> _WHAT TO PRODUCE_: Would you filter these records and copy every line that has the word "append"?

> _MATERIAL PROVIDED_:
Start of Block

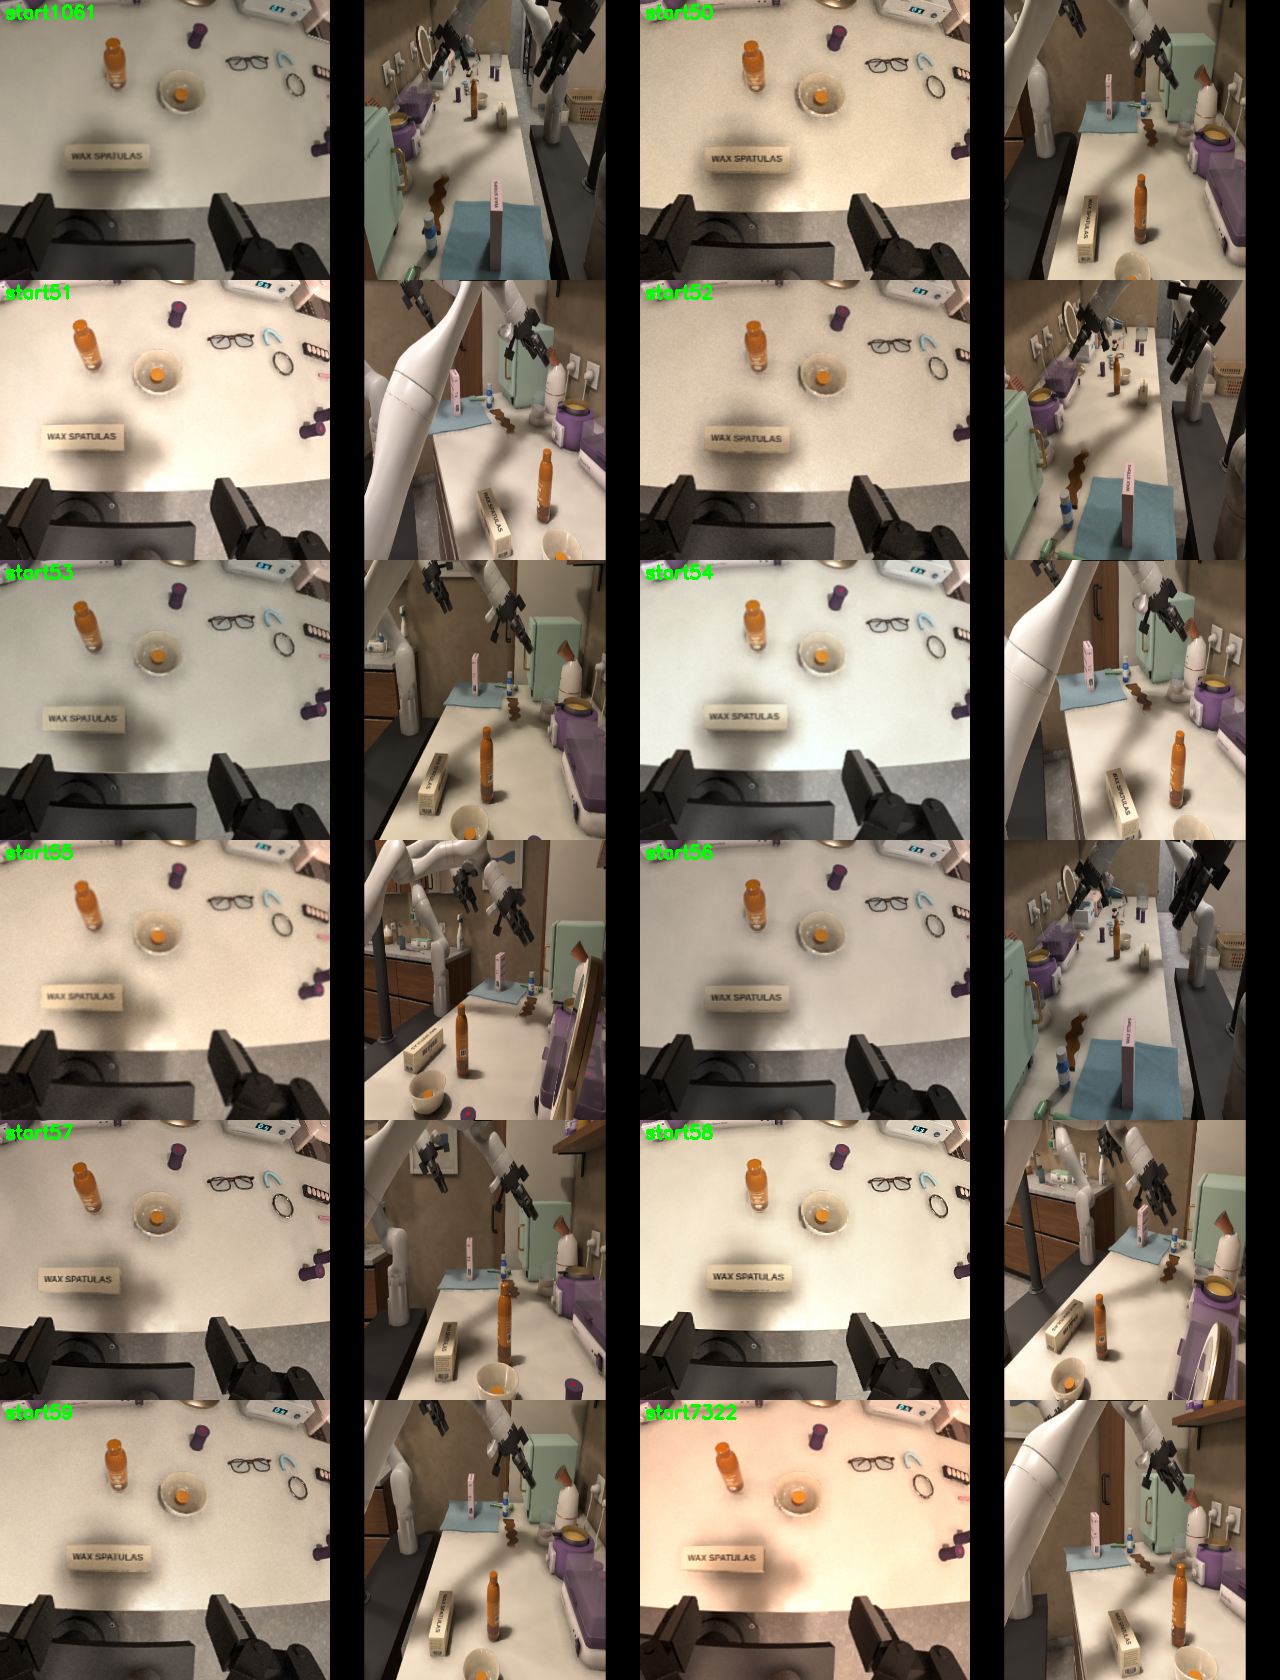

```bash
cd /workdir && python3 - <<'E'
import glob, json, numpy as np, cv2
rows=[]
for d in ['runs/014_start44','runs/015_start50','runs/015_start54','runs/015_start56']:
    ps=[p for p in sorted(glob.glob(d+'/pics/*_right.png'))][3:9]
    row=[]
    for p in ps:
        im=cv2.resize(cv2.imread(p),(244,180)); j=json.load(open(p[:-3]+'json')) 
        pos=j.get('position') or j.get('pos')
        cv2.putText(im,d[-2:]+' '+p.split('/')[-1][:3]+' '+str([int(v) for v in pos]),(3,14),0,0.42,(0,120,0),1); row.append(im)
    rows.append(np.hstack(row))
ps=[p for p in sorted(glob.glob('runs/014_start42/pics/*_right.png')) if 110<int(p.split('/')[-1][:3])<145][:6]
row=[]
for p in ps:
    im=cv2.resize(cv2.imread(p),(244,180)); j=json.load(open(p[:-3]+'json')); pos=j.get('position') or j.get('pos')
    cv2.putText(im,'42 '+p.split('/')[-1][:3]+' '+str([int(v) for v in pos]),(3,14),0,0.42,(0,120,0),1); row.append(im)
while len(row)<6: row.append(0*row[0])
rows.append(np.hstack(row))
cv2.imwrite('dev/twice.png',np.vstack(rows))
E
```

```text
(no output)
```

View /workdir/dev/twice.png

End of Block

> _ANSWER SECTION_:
        cv2.putText(im,d[-2:]+' '+p.split('/')[-1][:3]+' '+str([int(v) for v in pos]),(3,14),0,0.42,(0,120,0),1); row.append(im)
    rows.append(np.hstack(row))
    cv2.putText(im,'42 '+p.split('/')[-1][:3]+' '+str([int(v) for v in pos]),(3,14),0,0.42,(0,120,0),1); row.append(im)
while len(row)<6: row.append(0*row[0])
rows.append(np.hstack(row))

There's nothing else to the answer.